I wanted people who wanted to see
(51:41):
if we could build something great here.
Like, there's a mission here
because if we can, and we are,
as we take these companies that have such good products
and get them worn to the hands of more people,
one of our companies does this really profoundly good thing.
(52:01):
It helps investigational pharmacies
who are doing, they're taking drugs that are in human trials
and administering the human trials,
giving those drugs to real life people at the other end.
And their solution helps them keep track in great detail
of how the protocol should be administered,
(52:23):
make sure that everything is available
to execute on the protocol
and gets out of what used to be these big binders of paper
and to a much less labor intensive system
that's also more accurate.
And not every drug trial is life or death,
but some of these trials,
(52:43):
there's a kid at the other end
with a life-threatening disease
and this is their last chance.
And if the protocol isn't done right,
that kid could get kicked out of the trial,
that adult, that human might have their life changed by that.
We wanna get, if we can get that
into the hands of more of these pharmaceutical trials,
(53:06):
that's going to decrease the number of times
that that happens and this software works.
And then just reflecting on that a little more
and then I knew I was at the right place
as I was talking to, I went and I got to go visit
with one of the customers using this
and they described how they use it
and they explained to me why this means so much.
(53:27):
And I sat down and then I was having breakfast
with one of our board members.
And I was using it, I was explaining that story
and I wanted to tell him about it
so that he would understand why for the,
this company will always have people
that pick up the phone for support.
They'll never go to a call tree
because there could be someone's dad sitting in that chair
(53:49):
and they need an answer now.
I got halfway through the story
and my board member said,
"Oh, you need to make sure that there's always
"a really well-trained person picking up the phone."
Like, yes, yes, that is.
And I'm sorry, that's not an answer to your question
but like, how do you know you're at the right place?

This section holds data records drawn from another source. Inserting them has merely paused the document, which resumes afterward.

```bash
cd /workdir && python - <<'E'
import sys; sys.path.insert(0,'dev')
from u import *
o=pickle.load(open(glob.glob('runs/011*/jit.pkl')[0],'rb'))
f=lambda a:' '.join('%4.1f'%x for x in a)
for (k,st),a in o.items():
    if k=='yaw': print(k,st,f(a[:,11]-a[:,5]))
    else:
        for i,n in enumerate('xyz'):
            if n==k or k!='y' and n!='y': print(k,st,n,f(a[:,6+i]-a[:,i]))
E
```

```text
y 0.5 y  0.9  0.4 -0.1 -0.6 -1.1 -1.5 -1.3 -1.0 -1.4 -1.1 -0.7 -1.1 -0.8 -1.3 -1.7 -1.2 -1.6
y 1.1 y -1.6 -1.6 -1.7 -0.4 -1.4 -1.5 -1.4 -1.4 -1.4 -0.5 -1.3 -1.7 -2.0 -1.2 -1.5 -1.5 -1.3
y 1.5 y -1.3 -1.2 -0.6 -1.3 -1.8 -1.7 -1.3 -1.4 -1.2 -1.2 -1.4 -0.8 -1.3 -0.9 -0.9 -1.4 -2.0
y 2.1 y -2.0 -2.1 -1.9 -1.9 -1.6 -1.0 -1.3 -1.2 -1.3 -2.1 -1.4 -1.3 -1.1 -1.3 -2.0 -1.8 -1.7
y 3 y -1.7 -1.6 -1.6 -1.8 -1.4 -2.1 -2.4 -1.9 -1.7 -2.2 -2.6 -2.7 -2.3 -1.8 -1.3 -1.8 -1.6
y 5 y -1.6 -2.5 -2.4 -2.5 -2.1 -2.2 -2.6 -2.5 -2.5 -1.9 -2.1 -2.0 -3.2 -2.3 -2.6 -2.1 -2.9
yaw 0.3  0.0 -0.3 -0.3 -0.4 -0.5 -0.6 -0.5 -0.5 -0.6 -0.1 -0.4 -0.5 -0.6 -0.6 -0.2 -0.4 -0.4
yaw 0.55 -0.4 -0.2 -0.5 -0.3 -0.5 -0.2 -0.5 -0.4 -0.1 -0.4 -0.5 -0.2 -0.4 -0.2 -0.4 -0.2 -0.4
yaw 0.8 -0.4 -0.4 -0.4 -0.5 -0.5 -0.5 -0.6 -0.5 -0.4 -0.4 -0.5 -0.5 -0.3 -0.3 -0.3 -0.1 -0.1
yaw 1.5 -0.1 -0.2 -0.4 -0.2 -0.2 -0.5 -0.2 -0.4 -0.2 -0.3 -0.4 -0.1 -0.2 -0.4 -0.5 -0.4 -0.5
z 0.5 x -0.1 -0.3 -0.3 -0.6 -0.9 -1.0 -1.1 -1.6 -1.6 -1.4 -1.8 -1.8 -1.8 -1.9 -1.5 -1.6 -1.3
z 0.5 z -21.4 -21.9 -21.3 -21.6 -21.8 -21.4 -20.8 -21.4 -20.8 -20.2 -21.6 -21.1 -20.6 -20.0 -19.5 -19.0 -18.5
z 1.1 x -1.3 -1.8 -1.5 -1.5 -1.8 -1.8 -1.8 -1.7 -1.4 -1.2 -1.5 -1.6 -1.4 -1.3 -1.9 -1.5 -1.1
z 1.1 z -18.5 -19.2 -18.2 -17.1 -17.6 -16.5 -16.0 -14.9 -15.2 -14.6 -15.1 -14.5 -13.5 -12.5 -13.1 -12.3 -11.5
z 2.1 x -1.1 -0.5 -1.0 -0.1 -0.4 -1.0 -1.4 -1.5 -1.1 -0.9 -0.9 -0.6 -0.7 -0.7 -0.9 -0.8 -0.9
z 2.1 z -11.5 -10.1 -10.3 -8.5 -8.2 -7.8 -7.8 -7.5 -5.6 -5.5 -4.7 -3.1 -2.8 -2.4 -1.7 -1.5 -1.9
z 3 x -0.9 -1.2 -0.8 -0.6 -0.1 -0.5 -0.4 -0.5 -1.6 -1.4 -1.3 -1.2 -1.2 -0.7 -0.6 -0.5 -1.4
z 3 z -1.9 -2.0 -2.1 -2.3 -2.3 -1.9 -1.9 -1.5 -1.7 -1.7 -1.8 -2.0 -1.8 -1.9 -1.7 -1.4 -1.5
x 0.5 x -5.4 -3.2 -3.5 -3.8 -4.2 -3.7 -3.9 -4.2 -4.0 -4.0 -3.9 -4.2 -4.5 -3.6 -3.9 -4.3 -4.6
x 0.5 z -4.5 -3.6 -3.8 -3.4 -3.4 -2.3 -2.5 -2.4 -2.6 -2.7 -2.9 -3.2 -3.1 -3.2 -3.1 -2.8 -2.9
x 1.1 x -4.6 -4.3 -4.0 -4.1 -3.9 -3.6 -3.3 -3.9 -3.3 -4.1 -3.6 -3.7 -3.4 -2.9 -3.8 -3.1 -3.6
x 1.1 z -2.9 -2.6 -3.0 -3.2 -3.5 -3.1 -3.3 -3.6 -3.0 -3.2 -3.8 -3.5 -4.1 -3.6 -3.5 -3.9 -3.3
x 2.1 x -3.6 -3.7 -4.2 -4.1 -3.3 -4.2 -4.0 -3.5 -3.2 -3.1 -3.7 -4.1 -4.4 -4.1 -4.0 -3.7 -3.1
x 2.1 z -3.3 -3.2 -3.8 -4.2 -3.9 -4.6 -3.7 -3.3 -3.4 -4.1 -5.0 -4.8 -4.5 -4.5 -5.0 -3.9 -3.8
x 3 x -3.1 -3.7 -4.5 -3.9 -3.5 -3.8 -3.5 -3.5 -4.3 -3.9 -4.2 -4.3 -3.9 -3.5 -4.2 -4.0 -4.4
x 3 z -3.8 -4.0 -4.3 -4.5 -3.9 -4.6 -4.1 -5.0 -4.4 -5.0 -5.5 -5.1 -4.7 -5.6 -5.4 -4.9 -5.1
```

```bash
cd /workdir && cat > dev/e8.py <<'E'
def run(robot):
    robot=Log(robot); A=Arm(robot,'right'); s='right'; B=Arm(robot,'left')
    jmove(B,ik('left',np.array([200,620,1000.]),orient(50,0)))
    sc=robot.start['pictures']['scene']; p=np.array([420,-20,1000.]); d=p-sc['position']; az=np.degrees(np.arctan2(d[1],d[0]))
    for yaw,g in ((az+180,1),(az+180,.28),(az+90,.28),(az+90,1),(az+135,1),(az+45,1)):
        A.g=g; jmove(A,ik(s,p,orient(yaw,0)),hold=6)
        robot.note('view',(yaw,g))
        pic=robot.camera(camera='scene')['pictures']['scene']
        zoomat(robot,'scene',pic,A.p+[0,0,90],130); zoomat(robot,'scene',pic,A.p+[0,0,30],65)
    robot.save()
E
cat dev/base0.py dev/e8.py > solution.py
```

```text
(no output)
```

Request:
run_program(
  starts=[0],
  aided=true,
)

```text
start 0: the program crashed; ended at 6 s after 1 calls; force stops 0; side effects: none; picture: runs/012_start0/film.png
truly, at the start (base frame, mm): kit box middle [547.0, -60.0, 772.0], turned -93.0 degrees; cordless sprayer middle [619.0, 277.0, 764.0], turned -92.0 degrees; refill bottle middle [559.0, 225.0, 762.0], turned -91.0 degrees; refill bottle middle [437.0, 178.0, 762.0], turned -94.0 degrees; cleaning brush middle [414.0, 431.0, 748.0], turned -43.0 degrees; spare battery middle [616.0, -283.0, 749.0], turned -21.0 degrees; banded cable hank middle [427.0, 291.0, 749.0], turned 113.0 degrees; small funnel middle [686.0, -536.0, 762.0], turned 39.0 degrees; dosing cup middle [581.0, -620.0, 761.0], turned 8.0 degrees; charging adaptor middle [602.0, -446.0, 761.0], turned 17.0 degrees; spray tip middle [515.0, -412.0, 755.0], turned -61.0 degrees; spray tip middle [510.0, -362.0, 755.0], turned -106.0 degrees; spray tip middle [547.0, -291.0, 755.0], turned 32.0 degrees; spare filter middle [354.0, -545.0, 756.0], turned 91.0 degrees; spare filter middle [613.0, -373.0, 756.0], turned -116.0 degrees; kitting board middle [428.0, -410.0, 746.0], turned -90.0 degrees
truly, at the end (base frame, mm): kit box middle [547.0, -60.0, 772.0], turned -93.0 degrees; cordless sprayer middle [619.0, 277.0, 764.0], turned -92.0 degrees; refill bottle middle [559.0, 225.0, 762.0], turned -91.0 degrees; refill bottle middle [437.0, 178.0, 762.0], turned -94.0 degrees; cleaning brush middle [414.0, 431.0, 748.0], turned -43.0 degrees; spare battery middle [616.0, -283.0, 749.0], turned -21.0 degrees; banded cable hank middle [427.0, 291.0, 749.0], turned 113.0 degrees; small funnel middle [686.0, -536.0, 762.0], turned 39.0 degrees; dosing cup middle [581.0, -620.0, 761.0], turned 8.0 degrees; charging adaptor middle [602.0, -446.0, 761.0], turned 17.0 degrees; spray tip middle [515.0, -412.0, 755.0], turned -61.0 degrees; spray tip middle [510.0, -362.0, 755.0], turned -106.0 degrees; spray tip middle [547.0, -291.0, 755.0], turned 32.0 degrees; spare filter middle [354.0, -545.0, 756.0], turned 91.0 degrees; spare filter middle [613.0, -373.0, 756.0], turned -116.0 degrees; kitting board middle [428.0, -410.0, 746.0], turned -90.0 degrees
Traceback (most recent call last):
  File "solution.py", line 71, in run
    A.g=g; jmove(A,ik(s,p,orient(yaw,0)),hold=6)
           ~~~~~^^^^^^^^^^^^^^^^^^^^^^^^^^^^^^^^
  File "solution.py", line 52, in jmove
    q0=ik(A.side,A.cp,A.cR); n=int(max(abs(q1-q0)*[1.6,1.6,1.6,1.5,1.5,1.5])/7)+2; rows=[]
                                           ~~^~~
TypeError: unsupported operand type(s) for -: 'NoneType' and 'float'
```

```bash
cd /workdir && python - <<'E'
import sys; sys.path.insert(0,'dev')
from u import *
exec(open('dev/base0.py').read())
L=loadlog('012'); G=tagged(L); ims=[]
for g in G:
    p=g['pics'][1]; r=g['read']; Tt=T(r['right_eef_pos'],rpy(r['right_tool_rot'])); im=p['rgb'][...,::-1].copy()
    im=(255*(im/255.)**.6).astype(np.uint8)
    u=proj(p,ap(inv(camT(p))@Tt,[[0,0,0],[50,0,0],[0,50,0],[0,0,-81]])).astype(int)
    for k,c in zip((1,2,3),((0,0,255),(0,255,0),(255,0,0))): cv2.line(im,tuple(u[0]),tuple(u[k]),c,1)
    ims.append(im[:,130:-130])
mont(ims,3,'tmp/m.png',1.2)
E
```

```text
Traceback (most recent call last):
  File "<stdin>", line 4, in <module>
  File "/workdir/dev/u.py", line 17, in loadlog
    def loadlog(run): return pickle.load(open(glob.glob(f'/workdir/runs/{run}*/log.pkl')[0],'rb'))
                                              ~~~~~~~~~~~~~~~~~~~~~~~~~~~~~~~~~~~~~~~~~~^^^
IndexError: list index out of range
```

You know you're at the right place
and that's the response.
(54:11):
Like, I wanted a team of people who look at that
and realize we get that product
into the hands of more people, good things happen.
Same thing, we get these distribution,
we do a lot of work with industrial distributors
around helping them sell and manage their inventory
more effectively.
Those are really powerful economic drivers
(54:33):
for the communities they're in.
We've got great tools around education,
giving a first-generation college student
a really good on-campus experience,
helping them integrate into it,
which if they have that experience,
it's more likely that they're going to stay, that matters.
Great solutions in K-12,
the commerce solution that does the work for thrift stores,
(54:57):
that keeps stuff out of landfills.
And so you wake up, I live in Austin,
it's ridiculously hot and you know what?
We're getting some stuff out of landfills.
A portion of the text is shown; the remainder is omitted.